None of this resembles the way that Christ approached the same sorts of situations. If you think that the world where he lived was not like ours, you are not viewing the same images and accounts that I see. The first century was a time that was marked by oppressive power, mighty machines of war, and insurgency against all of that. Personal rights were minimal for most, and their continuation was fragile. Additionally, Jesus acted and spoke as God, the Father, told Him to do. God provided Christ with guidance and instruction that was based upon God’s entire history of dealing with humanity. It was also framed by His fore-knowledge of the way that we would continue along our catastrophically destructive path through the rest of history. Although Christ will put an end to all of this as He purifies and redeems Creation, God is not satisfied with waiting for that time to come.

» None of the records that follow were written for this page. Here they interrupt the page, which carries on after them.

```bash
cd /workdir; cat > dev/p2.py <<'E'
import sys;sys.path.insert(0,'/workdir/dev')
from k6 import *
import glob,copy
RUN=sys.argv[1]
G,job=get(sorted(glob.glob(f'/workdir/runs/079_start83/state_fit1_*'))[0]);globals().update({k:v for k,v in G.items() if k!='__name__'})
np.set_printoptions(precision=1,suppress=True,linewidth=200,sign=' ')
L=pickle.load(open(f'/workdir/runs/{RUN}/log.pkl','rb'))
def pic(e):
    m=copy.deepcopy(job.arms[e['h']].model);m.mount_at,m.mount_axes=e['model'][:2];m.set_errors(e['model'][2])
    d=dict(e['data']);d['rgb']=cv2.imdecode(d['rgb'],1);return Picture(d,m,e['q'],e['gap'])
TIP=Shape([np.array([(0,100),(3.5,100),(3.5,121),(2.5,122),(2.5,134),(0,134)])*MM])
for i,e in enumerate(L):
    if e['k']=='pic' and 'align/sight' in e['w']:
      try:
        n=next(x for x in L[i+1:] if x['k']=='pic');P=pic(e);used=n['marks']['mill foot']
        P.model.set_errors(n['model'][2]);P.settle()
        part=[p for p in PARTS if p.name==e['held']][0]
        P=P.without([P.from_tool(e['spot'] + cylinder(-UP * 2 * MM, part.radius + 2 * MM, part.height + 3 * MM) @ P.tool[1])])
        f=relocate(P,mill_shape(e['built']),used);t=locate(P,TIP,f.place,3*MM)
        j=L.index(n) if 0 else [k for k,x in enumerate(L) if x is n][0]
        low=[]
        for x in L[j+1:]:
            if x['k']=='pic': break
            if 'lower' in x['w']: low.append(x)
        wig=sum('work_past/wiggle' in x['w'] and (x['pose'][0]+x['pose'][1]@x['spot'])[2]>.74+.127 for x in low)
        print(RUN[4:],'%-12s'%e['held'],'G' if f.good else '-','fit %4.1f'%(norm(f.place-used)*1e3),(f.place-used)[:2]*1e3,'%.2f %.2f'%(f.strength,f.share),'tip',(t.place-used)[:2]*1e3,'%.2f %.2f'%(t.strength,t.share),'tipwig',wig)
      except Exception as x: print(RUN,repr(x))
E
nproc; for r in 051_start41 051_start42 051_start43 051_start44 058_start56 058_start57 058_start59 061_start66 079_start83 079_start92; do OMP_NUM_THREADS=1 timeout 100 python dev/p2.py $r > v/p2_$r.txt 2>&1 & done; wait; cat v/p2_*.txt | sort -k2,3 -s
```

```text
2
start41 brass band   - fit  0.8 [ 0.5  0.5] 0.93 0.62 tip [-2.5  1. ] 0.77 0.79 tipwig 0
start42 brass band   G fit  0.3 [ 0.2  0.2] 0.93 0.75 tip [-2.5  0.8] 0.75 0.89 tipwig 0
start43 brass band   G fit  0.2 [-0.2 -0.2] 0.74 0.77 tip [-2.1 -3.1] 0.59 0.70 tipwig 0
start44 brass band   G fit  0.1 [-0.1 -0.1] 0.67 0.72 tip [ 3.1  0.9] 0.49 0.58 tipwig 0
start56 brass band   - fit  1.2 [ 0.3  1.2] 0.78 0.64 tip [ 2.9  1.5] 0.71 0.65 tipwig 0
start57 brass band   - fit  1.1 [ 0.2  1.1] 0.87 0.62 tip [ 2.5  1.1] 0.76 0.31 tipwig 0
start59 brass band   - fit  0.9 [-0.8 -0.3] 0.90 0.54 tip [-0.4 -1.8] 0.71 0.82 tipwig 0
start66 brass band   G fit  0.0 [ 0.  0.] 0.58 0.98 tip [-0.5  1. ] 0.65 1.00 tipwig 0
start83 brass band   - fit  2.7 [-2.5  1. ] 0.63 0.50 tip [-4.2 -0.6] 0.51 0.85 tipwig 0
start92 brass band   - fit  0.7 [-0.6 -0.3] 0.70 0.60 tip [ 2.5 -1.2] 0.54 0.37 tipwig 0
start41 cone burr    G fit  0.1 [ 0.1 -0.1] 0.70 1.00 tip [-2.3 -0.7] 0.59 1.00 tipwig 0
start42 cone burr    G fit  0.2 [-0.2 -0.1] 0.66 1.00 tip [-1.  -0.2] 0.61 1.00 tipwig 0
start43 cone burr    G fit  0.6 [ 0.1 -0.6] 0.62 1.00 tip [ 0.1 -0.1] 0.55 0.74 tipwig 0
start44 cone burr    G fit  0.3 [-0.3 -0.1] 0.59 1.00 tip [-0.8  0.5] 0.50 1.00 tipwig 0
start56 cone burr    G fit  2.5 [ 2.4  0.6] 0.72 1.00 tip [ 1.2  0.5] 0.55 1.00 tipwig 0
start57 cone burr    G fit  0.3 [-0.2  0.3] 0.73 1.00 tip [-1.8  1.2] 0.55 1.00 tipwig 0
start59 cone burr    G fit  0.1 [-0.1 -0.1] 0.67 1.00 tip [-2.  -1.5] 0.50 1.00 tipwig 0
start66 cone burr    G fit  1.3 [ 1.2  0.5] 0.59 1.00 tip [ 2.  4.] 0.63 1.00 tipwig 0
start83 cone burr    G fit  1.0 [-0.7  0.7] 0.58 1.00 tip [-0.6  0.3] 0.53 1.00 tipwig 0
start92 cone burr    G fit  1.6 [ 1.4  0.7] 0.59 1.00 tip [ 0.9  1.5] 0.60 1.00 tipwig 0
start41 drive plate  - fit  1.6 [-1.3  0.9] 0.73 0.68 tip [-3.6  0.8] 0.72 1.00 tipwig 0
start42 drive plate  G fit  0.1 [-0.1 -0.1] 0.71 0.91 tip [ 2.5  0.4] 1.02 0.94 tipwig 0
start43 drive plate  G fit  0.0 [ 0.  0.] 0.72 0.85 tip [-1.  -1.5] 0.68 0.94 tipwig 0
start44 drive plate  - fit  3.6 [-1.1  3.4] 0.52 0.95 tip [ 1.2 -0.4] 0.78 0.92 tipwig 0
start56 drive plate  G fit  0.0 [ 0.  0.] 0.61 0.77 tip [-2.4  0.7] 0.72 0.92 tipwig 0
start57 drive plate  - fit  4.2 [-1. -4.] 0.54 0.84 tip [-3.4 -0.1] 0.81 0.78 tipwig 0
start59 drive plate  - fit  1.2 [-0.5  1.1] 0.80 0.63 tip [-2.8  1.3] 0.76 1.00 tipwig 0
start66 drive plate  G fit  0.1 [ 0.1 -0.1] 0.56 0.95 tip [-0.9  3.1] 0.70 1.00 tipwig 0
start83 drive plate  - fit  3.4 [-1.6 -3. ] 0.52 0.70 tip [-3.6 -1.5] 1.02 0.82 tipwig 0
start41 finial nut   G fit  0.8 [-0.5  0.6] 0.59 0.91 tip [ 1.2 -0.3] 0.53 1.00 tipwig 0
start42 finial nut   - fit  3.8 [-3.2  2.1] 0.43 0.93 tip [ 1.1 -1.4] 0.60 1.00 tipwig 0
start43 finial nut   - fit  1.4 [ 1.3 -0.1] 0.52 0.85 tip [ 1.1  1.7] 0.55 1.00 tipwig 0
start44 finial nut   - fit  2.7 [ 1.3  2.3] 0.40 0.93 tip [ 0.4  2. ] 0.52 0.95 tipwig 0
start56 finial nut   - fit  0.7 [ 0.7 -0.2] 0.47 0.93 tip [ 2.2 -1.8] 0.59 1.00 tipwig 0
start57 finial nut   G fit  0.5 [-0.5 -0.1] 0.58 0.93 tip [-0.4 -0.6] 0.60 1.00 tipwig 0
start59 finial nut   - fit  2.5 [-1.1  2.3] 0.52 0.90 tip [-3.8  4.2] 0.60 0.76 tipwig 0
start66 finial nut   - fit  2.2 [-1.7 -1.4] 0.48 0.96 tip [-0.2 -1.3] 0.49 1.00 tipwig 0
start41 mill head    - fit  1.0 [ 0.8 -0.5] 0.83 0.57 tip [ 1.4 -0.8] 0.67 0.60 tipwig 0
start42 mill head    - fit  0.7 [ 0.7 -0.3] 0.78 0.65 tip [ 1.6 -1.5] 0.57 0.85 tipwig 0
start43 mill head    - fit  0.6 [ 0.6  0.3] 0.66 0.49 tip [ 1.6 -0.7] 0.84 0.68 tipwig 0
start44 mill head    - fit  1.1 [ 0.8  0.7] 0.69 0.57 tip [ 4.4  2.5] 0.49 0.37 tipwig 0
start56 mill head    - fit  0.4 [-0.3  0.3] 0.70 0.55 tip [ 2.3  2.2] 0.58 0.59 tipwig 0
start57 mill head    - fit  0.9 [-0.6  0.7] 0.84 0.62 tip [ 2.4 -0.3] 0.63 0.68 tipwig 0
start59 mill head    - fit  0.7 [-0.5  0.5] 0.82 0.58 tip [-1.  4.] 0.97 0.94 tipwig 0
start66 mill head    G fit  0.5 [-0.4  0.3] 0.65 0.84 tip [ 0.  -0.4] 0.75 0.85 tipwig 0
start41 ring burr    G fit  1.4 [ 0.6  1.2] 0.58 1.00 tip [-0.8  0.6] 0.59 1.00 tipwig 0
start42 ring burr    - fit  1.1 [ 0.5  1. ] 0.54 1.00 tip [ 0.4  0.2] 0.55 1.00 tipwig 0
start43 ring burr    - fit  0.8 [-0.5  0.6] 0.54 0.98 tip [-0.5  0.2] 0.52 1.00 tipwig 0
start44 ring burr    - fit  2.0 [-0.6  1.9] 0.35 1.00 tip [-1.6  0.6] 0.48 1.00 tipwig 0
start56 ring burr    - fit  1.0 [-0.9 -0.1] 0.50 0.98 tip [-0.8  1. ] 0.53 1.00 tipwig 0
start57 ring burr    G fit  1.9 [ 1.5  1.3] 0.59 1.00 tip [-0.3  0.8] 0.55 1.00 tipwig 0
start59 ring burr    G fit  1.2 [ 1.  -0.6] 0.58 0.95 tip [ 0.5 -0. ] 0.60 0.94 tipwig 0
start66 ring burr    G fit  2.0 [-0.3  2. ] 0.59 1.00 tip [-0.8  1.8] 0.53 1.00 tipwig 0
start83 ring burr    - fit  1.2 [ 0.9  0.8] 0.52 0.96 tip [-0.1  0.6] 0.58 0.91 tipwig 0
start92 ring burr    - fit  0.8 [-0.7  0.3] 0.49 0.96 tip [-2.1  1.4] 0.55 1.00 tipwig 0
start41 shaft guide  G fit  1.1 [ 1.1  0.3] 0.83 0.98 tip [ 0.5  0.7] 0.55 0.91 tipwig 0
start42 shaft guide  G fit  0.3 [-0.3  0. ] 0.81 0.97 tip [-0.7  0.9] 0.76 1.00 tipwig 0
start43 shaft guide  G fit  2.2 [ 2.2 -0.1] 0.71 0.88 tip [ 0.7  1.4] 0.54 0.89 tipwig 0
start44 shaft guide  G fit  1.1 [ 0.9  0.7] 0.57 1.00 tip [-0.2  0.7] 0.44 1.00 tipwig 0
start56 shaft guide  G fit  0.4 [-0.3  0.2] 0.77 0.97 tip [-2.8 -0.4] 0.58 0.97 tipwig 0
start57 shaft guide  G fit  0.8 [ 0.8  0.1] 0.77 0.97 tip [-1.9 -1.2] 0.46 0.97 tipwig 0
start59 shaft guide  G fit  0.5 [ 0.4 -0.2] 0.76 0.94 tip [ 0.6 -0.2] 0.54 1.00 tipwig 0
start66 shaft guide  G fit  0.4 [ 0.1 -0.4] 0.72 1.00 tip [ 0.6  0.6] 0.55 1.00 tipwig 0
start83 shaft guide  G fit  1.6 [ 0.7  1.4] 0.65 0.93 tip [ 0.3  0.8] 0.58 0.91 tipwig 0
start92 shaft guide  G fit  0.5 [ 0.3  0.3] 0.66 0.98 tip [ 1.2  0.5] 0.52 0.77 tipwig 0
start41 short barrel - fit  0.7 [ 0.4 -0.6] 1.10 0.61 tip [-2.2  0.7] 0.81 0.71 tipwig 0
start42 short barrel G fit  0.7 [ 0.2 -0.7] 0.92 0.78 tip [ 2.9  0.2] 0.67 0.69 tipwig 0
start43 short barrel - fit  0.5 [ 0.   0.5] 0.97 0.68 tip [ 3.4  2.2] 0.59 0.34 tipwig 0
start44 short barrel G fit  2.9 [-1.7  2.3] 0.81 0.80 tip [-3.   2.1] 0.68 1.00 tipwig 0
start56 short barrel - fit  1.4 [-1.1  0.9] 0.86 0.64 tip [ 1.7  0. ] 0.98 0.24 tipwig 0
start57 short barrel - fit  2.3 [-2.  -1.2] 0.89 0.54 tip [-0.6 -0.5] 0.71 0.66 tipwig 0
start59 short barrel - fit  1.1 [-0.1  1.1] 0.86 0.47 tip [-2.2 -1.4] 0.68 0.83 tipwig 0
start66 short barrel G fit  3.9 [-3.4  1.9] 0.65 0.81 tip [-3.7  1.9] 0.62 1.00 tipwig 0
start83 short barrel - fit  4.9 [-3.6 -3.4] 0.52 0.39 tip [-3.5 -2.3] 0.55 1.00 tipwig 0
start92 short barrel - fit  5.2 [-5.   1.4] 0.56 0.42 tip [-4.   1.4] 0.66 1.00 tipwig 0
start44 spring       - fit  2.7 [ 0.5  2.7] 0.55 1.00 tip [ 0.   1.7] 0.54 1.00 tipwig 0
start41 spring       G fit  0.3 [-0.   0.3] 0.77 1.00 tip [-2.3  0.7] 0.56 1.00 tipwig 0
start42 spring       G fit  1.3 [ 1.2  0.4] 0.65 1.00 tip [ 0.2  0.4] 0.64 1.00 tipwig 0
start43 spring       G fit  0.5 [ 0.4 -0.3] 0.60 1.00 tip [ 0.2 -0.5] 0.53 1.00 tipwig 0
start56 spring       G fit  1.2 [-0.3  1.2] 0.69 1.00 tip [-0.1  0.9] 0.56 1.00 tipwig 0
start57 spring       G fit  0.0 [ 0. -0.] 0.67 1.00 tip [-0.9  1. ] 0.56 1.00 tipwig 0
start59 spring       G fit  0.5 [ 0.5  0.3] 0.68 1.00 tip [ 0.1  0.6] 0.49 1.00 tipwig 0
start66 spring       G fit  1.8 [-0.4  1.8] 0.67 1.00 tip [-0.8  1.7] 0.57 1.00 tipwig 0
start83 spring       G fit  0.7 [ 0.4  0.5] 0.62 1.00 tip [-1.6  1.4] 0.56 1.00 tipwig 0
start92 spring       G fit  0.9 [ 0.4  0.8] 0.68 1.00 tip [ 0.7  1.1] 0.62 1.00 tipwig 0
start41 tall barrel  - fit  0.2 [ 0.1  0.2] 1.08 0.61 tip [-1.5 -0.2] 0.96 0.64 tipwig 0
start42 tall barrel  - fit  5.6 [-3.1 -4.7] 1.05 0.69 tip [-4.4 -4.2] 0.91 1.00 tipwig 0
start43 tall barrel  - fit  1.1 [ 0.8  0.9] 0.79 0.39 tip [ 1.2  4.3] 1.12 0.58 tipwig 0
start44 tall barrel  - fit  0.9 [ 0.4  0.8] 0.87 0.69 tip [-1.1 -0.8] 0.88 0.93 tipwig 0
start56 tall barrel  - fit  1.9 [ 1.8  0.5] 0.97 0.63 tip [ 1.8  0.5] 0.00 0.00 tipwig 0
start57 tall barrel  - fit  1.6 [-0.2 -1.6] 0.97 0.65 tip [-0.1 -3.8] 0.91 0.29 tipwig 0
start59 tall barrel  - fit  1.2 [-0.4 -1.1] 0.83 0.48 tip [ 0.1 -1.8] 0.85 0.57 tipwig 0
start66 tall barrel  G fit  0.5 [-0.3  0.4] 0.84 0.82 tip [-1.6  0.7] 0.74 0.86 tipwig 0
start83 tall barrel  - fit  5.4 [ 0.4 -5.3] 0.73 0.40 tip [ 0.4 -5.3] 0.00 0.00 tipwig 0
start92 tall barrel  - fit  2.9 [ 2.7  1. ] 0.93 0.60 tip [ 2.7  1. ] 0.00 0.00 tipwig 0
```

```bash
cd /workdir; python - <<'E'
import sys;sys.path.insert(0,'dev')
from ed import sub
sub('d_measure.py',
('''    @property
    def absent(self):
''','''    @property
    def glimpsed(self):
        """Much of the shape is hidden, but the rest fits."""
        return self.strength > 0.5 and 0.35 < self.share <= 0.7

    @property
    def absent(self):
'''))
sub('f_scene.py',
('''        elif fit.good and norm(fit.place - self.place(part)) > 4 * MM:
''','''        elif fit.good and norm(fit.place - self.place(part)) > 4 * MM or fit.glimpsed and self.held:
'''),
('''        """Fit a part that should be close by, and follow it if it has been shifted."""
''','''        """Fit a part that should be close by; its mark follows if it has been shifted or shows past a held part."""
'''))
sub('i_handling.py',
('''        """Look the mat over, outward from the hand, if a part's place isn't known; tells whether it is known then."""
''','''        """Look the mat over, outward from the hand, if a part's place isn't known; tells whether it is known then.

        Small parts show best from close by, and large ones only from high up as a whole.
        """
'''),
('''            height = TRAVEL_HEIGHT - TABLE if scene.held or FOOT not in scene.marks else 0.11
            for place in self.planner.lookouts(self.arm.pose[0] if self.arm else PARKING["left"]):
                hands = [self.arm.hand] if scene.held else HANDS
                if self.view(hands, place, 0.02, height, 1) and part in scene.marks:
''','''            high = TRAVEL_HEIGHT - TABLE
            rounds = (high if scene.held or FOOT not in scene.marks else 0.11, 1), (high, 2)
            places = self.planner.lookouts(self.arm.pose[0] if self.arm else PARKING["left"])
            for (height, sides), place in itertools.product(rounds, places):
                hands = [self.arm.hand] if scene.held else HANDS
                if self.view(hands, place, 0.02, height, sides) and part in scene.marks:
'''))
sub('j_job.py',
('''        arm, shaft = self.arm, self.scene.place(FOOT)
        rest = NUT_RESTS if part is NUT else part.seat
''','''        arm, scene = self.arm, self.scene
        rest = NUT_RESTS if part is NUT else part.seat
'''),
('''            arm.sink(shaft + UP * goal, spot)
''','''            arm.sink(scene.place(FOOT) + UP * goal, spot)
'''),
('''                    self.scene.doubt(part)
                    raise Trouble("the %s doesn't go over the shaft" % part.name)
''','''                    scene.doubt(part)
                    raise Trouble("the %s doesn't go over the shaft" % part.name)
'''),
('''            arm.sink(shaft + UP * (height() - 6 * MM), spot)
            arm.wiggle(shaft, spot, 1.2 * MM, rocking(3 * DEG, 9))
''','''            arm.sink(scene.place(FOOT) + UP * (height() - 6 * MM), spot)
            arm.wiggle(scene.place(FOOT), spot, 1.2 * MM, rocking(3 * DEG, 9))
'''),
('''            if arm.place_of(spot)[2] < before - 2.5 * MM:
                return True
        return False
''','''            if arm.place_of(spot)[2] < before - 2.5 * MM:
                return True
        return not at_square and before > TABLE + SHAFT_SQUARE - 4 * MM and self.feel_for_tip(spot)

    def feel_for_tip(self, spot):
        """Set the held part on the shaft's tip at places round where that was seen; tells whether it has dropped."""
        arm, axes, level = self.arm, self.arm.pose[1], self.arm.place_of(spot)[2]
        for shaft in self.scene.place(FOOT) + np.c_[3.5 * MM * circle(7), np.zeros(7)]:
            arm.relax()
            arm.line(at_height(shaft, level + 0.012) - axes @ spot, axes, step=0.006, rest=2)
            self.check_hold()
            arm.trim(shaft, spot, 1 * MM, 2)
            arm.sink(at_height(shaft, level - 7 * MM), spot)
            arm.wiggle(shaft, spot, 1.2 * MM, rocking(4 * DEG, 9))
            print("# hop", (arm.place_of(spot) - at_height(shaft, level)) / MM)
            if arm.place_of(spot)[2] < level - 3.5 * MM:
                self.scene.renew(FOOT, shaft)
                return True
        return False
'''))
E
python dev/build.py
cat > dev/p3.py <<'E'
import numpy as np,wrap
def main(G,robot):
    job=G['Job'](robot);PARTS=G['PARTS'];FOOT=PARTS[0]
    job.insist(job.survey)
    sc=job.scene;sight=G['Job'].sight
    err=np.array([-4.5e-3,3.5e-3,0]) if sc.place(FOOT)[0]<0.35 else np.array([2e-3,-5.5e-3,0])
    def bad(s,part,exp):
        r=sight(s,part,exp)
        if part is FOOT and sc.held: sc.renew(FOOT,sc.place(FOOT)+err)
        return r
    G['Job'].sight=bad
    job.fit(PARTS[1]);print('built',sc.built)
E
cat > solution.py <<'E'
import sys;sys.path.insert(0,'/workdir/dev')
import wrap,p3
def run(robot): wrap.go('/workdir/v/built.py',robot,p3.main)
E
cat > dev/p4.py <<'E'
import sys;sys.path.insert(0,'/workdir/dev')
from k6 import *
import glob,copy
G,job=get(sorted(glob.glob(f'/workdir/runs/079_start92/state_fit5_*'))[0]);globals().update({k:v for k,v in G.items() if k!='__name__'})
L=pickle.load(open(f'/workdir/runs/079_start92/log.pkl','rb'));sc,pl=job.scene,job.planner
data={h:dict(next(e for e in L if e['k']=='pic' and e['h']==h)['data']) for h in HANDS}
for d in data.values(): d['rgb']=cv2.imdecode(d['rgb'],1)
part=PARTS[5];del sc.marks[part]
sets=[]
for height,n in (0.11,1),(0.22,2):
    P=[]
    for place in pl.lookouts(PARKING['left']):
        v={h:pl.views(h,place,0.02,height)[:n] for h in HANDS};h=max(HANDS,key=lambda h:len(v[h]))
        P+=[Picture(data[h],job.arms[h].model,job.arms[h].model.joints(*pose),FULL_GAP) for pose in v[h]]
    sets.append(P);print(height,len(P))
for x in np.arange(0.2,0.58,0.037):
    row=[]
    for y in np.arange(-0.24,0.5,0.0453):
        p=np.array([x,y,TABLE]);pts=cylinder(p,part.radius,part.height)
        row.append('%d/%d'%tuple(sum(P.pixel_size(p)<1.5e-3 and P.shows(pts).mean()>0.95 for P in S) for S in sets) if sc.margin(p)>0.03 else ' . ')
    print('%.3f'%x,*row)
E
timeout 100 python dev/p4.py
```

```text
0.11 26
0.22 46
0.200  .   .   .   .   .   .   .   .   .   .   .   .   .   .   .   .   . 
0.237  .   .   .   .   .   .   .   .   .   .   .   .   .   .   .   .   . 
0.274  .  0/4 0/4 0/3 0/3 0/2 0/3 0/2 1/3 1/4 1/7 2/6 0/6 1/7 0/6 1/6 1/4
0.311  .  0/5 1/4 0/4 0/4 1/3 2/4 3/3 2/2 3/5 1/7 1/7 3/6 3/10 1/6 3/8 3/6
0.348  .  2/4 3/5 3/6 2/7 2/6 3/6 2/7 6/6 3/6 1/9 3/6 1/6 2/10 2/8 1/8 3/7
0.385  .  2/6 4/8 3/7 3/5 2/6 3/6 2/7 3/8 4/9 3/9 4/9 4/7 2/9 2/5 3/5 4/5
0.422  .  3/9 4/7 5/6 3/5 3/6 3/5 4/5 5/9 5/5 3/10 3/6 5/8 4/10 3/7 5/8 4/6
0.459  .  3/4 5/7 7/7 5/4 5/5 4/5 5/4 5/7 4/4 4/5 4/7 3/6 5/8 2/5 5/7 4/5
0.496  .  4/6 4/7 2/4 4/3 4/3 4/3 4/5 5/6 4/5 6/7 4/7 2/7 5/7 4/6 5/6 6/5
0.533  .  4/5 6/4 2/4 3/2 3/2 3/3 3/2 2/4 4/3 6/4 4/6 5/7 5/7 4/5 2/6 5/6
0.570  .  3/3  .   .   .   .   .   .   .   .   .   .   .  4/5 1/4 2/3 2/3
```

Christ calls on us to be peacemakers. Being that sort of person does not mean that our lives will be peaceful. In fact, peacemakers are people who deliberately put themselves in the middle of conflict. They are the bravest of those who run to the sound of gunfire, for they go to the battle armed with weapons of love, mercy, grace, and understanding. They are people who seek to break down barriers and topple barricades while sharing the eternal common ground of Christ with the combatants. Peacemakers choose to swim in the pool of peace. They enter into the holy sacrament of baptism in the waters of reconciliation. This is a calling to follow Christ deep into the heart of grace and far beyond the threshold of comfort and personal safety. It demands that we transcend reason or human rationality to enter into the realm of the mystical where the realities of God’s kingdom become normative. Yet this is where Christ calls for His people to live. We are to be people who reject violence in all forms and who dwell in total submission to His will. We are to be peacemakers.